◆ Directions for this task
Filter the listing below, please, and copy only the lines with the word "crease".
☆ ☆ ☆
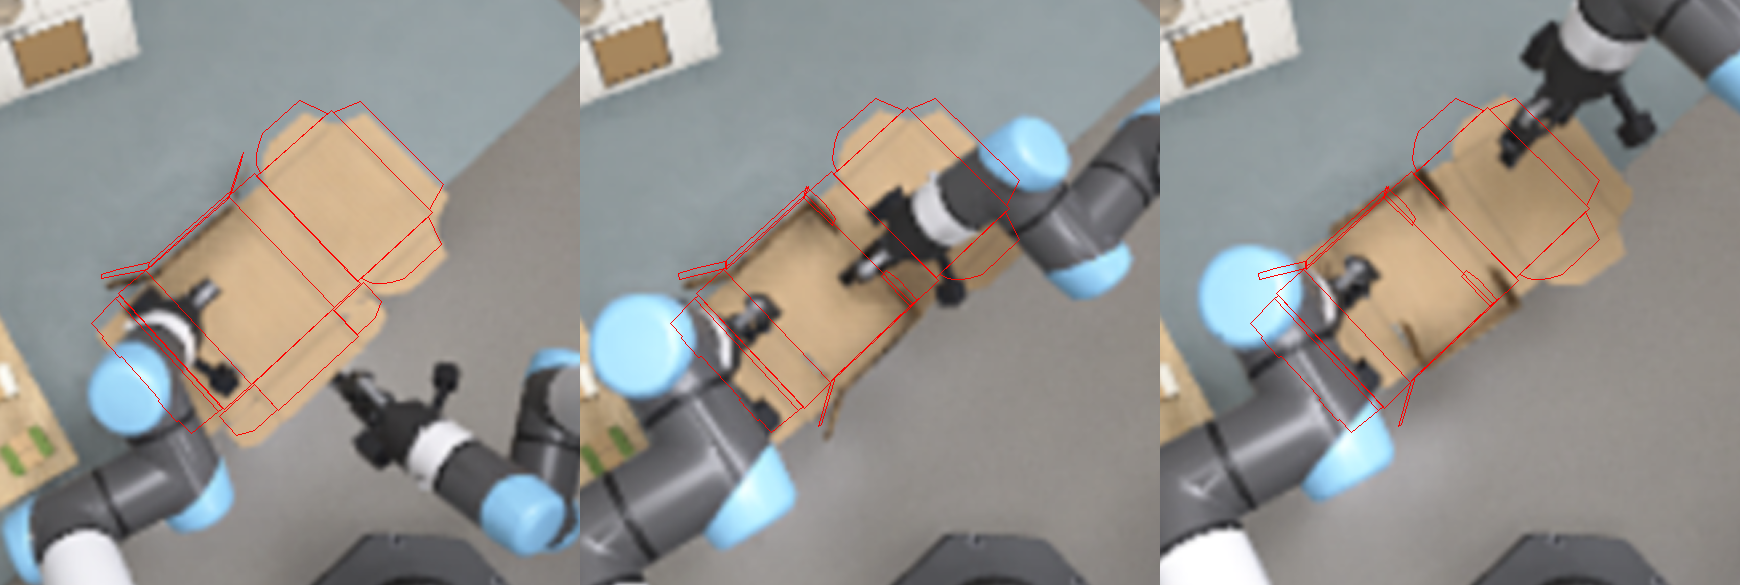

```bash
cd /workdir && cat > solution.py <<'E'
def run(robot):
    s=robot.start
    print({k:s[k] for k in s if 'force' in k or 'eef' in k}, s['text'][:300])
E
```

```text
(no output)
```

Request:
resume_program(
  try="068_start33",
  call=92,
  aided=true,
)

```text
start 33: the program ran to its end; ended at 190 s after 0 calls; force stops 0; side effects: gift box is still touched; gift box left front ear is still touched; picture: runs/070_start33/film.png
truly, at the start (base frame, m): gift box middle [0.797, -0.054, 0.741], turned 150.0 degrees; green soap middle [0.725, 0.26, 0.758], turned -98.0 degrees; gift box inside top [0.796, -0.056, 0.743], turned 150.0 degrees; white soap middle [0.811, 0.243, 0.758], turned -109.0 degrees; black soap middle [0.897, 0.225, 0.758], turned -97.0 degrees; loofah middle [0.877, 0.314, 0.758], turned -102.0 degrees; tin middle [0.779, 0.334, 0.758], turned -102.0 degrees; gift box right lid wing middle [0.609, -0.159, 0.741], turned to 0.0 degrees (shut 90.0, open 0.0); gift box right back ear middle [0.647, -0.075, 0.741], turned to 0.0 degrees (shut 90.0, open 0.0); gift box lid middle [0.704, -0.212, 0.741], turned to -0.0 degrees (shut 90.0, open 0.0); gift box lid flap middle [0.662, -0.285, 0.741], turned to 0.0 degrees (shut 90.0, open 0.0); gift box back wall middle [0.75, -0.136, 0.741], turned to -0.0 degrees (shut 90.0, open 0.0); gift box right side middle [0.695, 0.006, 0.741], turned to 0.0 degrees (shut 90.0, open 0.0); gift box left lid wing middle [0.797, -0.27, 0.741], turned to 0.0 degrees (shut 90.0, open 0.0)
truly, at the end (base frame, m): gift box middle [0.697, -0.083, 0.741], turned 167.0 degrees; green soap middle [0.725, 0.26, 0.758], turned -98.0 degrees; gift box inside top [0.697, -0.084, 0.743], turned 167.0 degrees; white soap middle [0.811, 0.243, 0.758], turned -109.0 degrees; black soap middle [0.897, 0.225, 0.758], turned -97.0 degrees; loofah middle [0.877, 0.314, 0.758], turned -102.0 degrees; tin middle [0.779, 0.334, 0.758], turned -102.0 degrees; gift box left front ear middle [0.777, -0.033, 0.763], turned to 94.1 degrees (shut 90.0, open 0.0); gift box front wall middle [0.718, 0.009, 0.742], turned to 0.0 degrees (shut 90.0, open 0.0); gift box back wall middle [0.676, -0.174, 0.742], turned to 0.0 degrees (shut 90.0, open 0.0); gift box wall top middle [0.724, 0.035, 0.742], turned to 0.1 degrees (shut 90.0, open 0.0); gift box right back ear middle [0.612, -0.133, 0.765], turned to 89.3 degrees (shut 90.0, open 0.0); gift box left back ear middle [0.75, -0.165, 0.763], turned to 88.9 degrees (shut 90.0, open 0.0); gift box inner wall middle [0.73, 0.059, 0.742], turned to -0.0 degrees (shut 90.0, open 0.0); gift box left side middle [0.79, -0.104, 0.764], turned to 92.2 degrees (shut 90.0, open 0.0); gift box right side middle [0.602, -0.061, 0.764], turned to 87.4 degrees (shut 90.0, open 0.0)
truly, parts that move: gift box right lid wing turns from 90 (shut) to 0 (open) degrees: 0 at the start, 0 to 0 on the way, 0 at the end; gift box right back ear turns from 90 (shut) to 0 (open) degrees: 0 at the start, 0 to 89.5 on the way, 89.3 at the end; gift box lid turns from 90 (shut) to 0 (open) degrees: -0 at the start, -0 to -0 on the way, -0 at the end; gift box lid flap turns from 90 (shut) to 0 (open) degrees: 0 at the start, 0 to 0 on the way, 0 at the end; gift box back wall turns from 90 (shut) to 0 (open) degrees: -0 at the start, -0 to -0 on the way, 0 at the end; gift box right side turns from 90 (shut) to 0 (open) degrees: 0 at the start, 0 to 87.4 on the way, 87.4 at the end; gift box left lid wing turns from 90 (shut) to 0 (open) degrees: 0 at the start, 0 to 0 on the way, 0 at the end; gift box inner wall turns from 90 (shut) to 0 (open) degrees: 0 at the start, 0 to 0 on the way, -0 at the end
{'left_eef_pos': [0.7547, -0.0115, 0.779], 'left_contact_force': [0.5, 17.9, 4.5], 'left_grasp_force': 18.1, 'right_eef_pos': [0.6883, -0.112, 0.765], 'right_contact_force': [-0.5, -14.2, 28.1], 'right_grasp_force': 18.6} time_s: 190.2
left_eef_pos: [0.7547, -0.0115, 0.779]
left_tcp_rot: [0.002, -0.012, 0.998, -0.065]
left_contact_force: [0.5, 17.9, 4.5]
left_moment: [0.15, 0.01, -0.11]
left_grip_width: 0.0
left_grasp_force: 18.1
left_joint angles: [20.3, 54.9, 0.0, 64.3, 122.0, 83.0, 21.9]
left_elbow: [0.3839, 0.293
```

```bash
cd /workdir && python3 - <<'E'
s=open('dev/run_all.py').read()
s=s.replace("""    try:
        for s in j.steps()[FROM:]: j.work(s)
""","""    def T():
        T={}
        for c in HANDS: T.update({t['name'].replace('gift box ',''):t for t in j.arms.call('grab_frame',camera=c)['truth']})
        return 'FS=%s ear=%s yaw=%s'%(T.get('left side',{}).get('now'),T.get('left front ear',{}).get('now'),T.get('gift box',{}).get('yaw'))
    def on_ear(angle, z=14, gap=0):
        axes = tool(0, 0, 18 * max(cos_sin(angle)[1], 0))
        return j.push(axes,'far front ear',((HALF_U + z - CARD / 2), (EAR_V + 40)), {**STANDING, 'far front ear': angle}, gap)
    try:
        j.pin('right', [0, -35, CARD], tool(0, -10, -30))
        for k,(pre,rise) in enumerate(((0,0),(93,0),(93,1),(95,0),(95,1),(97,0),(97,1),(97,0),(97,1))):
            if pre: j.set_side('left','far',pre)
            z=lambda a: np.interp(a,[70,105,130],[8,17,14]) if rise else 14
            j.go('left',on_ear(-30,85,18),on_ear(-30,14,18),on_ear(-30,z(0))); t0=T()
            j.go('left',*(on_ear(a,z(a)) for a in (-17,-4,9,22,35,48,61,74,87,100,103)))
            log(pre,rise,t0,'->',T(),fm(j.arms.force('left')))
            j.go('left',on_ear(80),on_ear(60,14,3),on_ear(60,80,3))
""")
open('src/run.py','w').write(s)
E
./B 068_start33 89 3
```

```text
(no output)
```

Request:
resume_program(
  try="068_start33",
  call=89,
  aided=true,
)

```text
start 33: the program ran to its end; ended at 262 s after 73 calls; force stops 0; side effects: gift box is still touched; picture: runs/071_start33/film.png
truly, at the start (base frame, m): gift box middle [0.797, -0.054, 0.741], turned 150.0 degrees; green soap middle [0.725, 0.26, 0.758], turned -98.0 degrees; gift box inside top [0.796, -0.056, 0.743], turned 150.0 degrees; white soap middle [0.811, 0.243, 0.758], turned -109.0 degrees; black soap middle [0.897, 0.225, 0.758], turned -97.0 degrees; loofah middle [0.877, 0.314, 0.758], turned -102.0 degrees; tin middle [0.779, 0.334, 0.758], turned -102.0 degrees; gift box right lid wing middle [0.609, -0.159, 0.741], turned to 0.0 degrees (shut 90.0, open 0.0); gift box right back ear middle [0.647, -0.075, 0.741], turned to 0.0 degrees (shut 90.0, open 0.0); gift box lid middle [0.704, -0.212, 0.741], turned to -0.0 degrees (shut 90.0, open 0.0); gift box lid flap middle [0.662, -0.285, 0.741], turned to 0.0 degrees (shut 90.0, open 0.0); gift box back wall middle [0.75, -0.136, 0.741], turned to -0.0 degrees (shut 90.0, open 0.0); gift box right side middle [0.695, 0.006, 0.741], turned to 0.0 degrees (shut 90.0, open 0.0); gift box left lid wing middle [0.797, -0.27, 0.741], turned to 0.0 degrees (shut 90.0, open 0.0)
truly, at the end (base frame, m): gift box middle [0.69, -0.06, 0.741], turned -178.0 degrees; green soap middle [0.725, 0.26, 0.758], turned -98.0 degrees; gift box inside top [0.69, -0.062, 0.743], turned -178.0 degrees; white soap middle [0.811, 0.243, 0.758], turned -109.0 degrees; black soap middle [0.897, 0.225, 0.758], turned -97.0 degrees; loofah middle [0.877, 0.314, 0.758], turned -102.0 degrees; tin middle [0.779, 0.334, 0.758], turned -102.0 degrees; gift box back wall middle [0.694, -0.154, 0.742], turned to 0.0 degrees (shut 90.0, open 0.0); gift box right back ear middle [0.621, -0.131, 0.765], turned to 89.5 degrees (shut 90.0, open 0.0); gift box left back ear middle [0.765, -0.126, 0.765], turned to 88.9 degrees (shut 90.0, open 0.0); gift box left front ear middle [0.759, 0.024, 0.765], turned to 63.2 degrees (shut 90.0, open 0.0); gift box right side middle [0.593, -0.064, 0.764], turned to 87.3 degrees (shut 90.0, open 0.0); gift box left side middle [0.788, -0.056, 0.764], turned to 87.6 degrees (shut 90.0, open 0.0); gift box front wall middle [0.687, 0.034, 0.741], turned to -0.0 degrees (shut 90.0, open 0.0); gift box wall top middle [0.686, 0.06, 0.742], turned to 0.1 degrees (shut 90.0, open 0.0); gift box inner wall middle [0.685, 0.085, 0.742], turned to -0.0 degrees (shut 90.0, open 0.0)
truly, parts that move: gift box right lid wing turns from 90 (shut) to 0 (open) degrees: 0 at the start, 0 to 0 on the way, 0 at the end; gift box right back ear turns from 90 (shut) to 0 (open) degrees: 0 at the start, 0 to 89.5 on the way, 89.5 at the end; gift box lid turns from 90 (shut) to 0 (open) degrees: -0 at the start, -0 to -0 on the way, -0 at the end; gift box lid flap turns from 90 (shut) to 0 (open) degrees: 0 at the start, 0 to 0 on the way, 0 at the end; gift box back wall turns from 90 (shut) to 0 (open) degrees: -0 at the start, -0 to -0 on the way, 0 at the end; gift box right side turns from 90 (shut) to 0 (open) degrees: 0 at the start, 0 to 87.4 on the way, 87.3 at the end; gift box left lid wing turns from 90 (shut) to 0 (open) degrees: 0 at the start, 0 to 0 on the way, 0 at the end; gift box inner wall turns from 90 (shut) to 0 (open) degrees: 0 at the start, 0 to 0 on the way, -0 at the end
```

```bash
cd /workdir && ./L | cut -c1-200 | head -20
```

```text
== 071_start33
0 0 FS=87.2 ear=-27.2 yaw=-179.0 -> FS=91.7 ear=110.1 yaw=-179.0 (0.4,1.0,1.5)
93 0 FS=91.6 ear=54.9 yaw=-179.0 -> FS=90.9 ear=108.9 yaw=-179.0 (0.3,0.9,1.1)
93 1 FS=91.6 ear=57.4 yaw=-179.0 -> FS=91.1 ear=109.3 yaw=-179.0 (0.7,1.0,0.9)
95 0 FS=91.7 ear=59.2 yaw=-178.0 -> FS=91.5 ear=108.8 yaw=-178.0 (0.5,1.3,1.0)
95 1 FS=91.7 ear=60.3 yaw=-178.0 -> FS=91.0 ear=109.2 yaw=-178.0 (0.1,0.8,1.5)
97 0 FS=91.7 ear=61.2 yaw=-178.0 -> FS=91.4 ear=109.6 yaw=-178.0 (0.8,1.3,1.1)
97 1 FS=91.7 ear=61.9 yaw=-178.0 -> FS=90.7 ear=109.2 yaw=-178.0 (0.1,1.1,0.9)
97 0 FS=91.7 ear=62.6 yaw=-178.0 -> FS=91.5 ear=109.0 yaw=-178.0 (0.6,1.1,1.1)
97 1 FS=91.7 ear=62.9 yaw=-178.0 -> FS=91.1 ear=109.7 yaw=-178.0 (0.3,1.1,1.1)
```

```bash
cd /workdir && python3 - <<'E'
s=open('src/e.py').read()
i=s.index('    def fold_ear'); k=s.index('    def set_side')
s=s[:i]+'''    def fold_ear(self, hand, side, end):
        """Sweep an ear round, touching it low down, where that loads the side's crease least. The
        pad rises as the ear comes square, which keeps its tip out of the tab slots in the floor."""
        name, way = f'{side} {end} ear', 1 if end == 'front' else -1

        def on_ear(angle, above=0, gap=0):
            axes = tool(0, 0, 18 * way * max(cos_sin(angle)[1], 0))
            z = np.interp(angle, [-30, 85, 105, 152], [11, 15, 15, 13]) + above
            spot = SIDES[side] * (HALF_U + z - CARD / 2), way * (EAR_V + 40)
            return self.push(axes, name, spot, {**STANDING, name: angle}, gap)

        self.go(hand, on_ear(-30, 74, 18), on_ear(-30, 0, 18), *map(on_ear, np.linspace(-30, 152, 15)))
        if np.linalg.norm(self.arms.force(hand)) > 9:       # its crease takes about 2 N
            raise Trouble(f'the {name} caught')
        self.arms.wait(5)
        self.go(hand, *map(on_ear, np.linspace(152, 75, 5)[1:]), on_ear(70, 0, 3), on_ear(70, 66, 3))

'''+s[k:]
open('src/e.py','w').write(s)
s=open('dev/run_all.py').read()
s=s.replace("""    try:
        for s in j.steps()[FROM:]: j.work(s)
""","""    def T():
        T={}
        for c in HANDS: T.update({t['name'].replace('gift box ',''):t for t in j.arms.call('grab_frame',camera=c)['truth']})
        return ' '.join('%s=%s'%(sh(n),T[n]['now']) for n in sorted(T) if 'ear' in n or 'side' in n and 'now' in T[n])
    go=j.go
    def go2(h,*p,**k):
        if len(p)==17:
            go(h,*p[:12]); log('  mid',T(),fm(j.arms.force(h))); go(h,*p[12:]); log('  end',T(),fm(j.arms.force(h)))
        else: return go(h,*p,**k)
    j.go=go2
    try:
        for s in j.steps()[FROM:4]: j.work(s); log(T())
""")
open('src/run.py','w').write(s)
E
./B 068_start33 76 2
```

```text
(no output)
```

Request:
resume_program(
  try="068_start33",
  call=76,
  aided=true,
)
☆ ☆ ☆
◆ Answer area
        """Sweep an ear round, touching it low down, where that loads the side's crease least. The
        if np.linalg.norm(self.arms.force(hand)) > 9:       # its crease takes about 2 N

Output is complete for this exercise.